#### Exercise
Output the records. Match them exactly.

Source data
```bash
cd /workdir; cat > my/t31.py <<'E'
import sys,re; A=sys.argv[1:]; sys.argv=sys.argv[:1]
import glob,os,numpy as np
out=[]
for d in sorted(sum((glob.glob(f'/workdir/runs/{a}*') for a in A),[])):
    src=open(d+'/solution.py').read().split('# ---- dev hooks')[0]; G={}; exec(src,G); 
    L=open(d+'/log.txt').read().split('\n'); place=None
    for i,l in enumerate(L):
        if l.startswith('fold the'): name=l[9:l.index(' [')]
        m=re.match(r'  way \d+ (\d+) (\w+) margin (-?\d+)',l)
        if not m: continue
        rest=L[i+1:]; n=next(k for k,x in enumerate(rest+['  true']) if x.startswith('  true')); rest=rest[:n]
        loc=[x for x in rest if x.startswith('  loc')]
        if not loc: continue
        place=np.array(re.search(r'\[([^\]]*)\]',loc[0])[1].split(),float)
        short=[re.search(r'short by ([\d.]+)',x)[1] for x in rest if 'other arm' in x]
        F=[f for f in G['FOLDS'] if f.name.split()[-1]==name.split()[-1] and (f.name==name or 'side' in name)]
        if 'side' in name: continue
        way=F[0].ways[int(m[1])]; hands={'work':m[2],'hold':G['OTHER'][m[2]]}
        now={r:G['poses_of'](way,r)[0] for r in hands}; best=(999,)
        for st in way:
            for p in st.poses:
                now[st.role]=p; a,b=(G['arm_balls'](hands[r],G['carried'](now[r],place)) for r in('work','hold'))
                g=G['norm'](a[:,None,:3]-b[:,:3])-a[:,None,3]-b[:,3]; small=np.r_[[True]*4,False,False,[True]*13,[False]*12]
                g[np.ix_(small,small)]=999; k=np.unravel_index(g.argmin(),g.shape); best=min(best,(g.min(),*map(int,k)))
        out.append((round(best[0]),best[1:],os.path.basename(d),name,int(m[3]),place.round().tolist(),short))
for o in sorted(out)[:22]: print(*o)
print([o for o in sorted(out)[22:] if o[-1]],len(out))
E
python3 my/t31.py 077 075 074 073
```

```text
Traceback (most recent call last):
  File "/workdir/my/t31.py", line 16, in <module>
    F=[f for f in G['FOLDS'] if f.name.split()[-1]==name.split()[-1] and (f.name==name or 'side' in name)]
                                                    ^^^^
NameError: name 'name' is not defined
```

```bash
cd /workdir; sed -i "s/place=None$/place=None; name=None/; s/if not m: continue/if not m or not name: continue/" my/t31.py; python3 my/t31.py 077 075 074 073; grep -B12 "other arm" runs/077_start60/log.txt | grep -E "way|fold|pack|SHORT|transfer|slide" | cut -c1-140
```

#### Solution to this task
```bash
cd /workdir; cat > my/t31.py <<'E'
import sys,re; A=sys.argv[1:]; sys.argv=sys.argv[:1]
import glob,os,numpy as np
out=[]
for d in sorted(sum((glob.glob(f'/workdir/runs/{a}*') for a in A),[])):
    src=open(d+'/solution.py').read().split('# ---- dev hooks')[0]; G={}; exec(src,G); 
    L=open(d+'/log.txt').read().split('\n'); place=None
    for i,l in enumerate(L):
        if l.startswith('fold the'): name=l[9:l.index(' [')]
        m=re.match(r'  way \d+ (\d+) (\w+) margin (-?\d+)',l)
        if not m: continue
        rest=L[i+1:]; n=next(k for k,x in enumerate(rest+['  true']) if x.startswith('  true')); rest=rest[:n]
        loc=[x for x in rest if x.startswith('  loc')]
        if not loc: continue
        place=np.array(re.search(r'\[([^\]]*)\]',loc[0])[1].split(),float)
        short=[re.search(r'short by ([\d.]+)',x)[1] for x in rest if 'other arm' in x]
        F=[f for f in G['FOLDS'] if f.name.split()[-1]==name.split()[-1] and (f.name==name or 'side' in name)]
        if 'side' in name: continue
        way=F[0].ways[int(m[1])]; hands={'work':m[2],'hold':G['OTHER'][m[2]]}
        now={r:G['poses_of'](way,r)[0] for r in hands}; best=(999,)
        for st in way:
            for p in st.poses:
                now[st.role]=p; a,b=(G['arm_balls'](hands[r],G['carried'](now[r],place)) for r in('work','hold'))
                g=G['norm'](a[:,None,:3]-b[:,:3])-a[:,None,3]-b[:,3]; small=np.r_[[True]*4,False,False,[True]*13,[False]*12]
                g[np.ix_(small,small)]=999; k=np.unravel_index(g.argmin(),g.shape); best=min(best,(g.min(),*map(int,k)))
        out.append((round(best[0]),best[1:],os.path.basename(d),name,int(m[3]),place.round().tolist(),short))
for o in sorted(out)[:22]: print(*o)
print([o for o in sorted(out)[22:] if o[-1]],len(out))
E
python3 my/t31.py 077 075 074 073
```

```text
Traceback (most recent call last):
  File "/workdir/my/t31.py", line 16, in <module>
    F=[f for f in G['FOLDS'] if f.name.split()[-1]==name.split()[-1] and (f.name==name or 'side' in name)]
                                                    ^^^^
NameError: name 'name' is not defined
```

```bash
cd /workdir; sed -i "s/place=None$/place=None; name=None/; s/if not m: continue/if not m or not name: continue/" my/t31.py; python3 my/t31.py 077 075 074 073; grep -B12 "other arm" runs/077_start60/log.txt | grep -E "way|fold|pack|SHORT|transfer|slide" | cut -c1-140
```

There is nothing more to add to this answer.